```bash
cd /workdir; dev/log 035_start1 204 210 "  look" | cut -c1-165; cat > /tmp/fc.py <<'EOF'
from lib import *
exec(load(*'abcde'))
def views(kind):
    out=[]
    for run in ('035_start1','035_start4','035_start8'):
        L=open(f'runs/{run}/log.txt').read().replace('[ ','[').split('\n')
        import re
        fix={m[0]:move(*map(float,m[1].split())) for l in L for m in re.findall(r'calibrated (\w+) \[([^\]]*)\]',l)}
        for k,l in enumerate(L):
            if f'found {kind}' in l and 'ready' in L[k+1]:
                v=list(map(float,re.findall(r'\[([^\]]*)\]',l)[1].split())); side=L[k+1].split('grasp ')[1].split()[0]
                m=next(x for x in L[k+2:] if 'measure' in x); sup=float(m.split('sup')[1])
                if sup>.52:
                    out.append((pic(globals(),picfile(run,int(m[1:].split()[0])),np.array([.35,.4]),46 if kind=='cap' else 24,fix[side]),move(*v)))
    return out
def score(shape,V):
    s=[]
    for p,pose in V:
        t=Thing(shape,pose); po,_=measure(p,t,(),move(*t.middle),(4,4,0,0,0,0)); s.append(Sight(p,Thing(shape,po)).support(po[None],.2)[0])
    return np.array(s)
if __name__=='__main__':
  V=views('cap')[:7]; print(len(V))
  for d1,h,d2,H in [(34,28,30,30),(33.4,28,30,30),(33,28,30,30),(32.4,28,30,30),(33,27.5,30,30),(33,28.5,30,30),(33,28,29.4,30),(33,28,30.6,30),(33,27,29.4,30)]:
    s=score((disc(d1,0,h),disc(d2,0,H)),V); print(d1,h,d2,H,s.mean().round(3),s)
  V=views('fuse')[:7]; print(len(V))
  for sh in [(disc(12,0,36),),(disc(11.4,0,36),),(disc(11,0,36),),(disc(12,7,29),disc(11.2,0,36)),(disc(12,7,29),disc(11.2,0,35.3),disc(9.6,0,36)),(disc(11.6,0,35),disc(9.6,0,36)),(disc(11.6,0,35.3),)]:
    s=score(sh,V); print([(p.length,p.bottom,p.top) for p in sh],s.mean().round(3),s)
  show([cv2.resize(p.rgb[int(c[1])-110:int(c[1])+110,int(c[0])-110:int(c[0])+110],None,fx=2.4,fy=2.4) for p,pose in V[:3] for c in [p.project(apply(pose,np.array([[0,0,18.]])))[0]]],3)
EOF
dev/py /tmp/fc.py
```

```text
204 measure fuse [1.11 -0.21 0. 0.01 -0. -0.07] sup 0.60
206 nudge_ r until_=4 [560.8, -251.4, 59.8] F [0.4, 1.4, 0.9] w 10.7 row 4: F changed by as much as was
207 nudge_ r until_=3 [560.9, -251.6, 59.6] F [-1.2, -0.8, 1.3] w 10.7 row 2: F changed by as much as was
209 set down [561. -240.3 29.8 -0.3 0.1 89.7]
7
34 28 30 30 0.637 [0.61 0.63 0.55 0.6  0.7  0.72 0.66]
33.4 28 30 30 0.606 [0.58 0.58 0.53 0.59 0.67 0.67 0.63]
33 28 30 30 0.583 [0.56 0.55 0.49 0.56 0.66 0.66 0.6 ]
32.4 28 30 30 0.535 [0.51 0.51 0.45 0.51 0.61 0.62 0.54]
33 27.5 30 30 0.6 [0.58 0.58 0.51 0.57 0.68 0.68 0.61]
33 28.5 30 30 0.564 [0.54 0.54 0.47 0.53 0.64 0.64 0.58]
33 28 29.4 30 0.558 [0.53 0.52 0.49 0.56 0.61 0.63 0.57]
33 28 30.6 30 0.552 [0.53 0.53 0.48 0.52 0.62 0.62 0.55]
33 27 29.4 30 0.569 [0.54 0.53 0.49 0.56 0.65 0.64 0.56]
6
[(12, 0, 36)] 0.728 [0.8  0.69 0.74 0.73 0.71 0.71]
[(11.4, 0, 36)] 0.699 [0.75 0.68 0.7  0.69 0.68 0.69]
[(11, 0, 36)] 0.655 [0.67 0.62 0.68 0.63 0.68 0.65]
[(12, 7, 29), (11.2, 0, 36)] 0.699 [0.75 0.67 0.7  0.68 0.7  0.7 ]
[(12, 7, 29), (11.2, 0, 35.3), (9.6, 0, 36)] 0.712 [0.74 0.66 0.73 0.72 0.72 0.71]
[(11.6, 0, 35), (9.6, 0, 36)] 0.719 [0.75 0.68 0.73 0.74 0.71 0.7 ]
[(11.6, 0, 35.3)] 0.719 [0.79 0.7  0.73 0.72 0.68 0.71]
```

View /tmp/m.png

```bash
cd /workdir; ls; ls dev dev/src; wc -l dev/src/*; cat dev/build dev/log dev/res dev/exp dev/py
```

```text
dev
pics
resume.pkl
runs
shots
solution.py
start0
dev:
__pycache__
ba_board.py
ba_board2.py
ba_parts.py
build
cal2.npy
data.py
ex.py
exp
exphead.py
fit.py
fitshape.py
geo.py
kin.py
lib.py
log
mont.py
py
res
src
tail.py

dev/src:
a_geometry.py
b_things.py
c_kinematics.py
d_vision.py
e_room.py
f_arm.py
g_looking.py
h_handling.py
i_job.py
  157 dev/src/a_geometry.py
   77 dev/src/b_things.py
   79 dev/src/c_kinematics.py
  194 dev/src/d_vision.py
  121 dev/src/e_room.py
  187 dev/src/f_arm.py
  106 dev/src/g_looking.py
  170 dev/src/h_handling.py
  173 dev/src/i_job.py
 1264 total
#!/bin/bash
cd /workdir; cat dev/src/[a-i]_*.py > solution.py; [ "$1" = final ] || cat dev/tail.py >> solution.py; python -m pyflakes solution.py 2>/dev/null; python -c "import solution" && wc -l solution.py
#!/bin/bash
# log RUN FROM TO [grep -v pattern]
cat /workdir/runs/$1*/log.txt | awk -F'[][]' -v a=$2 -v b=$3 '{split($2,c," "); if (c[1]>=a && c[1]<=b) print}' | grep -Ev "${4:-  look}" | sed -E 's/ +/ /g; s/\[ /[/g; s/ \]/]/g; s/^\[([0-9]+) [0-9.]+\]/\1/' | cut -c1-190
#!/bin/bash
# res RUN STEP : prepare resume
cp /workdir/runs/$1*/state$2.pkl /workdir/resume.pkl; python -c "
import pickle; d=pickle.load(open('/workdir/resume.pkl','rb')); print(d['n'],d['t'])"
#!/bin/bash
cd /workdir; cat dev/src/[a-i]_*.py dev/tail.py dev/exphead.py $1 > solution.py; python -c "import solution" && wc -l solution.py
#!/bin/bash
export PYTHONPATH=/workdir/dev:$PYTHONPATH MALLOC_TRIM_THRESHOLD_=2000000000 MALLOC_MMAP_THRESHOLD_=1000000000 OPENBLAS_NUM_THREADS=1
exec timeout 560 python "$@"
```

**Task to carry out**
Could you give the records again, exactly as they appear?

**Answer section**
```bash
cd /workdir; dev/log 035_start1 204 210 "  look" | cut -c1-165; cat > /tmp/fc.py <<'EOF'
from lib import *
exec(load(*'abcde'))
def views(kind):
    out=[]
    for run in ('035_start1','035_start4','035_start8'):
        L=open(f'runs/{run}/log.txt').read().replace('[ ','[').split('\n')
        import re
        fix={m[0]:move(*map(float,m[1].split())) for l in L for m in re.findall(r'calibrated (\w+) \[([^\]]*)\]',l)}
        for k,l in enumerate(L):
            if f'found {kind}' in l and 'ready' in L[k+1]:
                v=list(map(float,re.findall(r'\[([^\]]*)\]',l)[1].split())); side=L[k+1].split('grasp ')[1].split()[0]
                m=next(x for x in L[k+2:] if 'measure' in x); sup=float(m.split('sup')[1])
                if sup>.52:
                    out.append((pic(globals(),picfile(run,int(m[1:].split()[0])),np.array([.35,.4]),46 if kind=='cap' else 24,fix[side]),move(*v)))
    return out
def score(shape,V):
    s=[]
    for p,pose in V:
        t=Thing(shape,pose); po,_=measure(p,t,(),move(*t.middle),(4,4,0,0,0,0)); s.append(Sight(p,Thing(shape,po)).support(po[None],.2)[0])
    return np.array(s)
if __name__=='__main__':
  V=views('cap')[:7]; print(len(V))
  for d1,h,d2,H in [(34,28,30,30),(33.4,28,30,30),(33,28,30,30),(32.4,28,30,30),(33,27.5,30,30),(33,28.5,30,30),(33,28,29.4,30),(33,28,30.6,30),(33,27,29.4,30)]:
    s=score((disc(d1,0,h),disc(d2,0,H)),V); print(d1,h,d2,H,s.mean().round(3),s)
  V=views('fuse')[:7]; print(len(V))
  for sh in [(disc(12,0,36),),(disc(11.4,0,36),),(disc(11,0,36),),(disc(12,7,29),disc(11.2,0,36)),(disc(12,7,29),disc(11.2,0,35.3),disc(9.6,0,36)),(disc(11.6,0,35),disc(9.6,0,36)),(disc(11.6,0,35.3),)]:
    s=score(sh,V); print([(p.length,p.bottom,p.top) for p in sh],s.mean().round(3),s)
  show([cv2.resize(p.rgb[int(c[1])-110:int(c[1])+110,int(c[0])-110:int(c[0])+110],None,fx=2.4,fy=2.4) for p,pose in V[:3] for c in [p.project(apply(pose,np.array([[0,0,18.]])))[0]]],3)
EOF
dev/py /tmp/fc.py
```

```text
204 measure fuse [1.11 -0.21 0. 0.01 -0. -0.07] sup 0.60
206 nudge_ r until_=4 [560.8, -251.4, 59.8] F [0.4, 1.4, 0.9] w 10.7 row 4: F changed by as much as was
207 nudge_ r until_=3 [560.9, -251.6, 59.6] F [-1.2, -0.8, 1.3] w 10.7 row 2: F changed by as much as was
209 set down [561. -240.3 29.8 -0.3 0.1 89.7]
7
34 28 30 30 0.637 [0.61 0.63 0.55 0.6  0.7  0.72 0.66]
33.4 28 30 30 0.606 [0.58 0.58 0.53 0.59 0.67 0.67 0.63]
33 28 30 30 0.583 [0.56 0.55 0.49 0.56 0.66 0.66 0.6 ]
32.4 28 30 30 0.535 [0.51 0.51 0.45 0.51 0.61 0.62 0.54]
33 27.5 30 30 0.6 [0.58 0.58 0.51 0.57 0.68 0.68 0.61]
33 28.5 30 30 0.564 [0.54 0.54 0.47 0.53 0.64 0.64 0.58]
33 28 29.4 30 0.558 [0.53 0.52 0.49 0.56 0.61 0.63 0.57]
33 28 30.6 30 0.552 [0.53 0.53 0.48 0.52 0.62 0.62 0.55]
33 27 29.4 30 0.569 [0.54 0.53 0.49 0.56 0.65 0.64 0.56]
6
[(12, 0, 36)] 0.728 [0.8  0.69 0.74 0.73 0.71 0.71]
[(11.4, 0, 36)] 0.699 [0.75 0.68 0.7  0.69 0.68 0.69]
[(11, 0, 36)] 0.655 [0.67 0.62 0.68 0.63 0.68 0.65]
[(12, 7, 29), (11.2, 0, 36)] 0.699 [0.75 0.67 0.7  0.68 0.7  0.7 ]
[(12, 7, 29), (11.2, 0, 35.3), (9.6, 0, 36)] 0.712 [0.74 0.66 0.73 0.72 0.72 0.71]
[(11.6, 0, 35), (9.6, 0, 36)] 0.719 [0.75 0.68 0.73 0.74 0.71 0.7 ]
[(11.6, 0, 35.3)] 0.719 [0.79 0.7  0.73 0.72 0.68 0.71]
```

View /tmp/m.png

```bash
cd /workdir; ls; ls dev dev/src; wc -l dev/src/*; cat dev/build dev/log dev/res dev/exp dev/py
```

```text
dev
pics
resume.pkl
runs
shots
solution.py
start0
dev:
__pycache__
ba_board.py
ba_board2.py
ba_parts.py
build
cal2.npy
data.py
ex.py
exp
exphead.py
fit.py
fitshape.py
geo.py
kin.py
lib.py
log
mont.py
py
res
src
tail.py

dev/src:
a_geometry.py
b_things.py
c_kinematics.py
d_vision.py
e_room.py
f_arm.py
g_looking.py
h_handling.py
i_job.py
  157 dev/src/a_geometry.py
   77 dev/src/b_things.py
   79 dev/src/c_kinematics.py
  194 dev/src/d_vision.py
  121 dev/src/e_room.py
  187 dev/src/f_arm.py
  106 dev/src/g_looking.py
  170 dev/src/h_handling.py
  173 dev/src/i_job.py
 1264 total
#!/bin/bash
cd /workdir; cat dev/src/[a-i]_*.py > solution.py; [ "$1" = final ] || cat dev/tail.py >> solution.py; python -m pyflakes solution.py 2>/dev/null; python -c "import solution" && wc -l solution.py
#!/bin/bash
# log RUN FROM TO [grep -v pattern]
cat /workdir/runs/$1*/log.txt | awk -F'[][]' -v a=$2 -v b=$3 '{split($2,c," "); if (c[1]>=a && c[1]<=b) print}' | grep -Ev "${4:-  look}" | sed -E 's/ +/ /g; s/\[ /[/g; s/ \]/]/g; s/^\[([0-9]+) [0-9.]+\]/\1/' | cut -c1-190
#!/bin/bash
# res RUN STEP : prepare resume
cp /workdir/runs/$1*/state$2.pkl /workdir/resume.pkl; python -c "
import pickle; d=pickle.load(open('/workdir/resume.pkl','rb')); print(d['n'],d['t'])"
#!/bin/bash
cd /workdir; cat dev/src/[a-i]_*.py dev/tail.py dev/exphead.py $1 > solution.py; python -c "import solution" && wc -l solution.py
#!/bin/bash
export PYTHONPATH=/workdir/dev:$PYTHONPATH MALLOC_TRIM_THRESHOLD_=2000000000 MALLOC_MMAP_THRESHOLD_=1000000000 OPENBLAS_NUM_THREADS=1
exec timeout 560 python "$@"
```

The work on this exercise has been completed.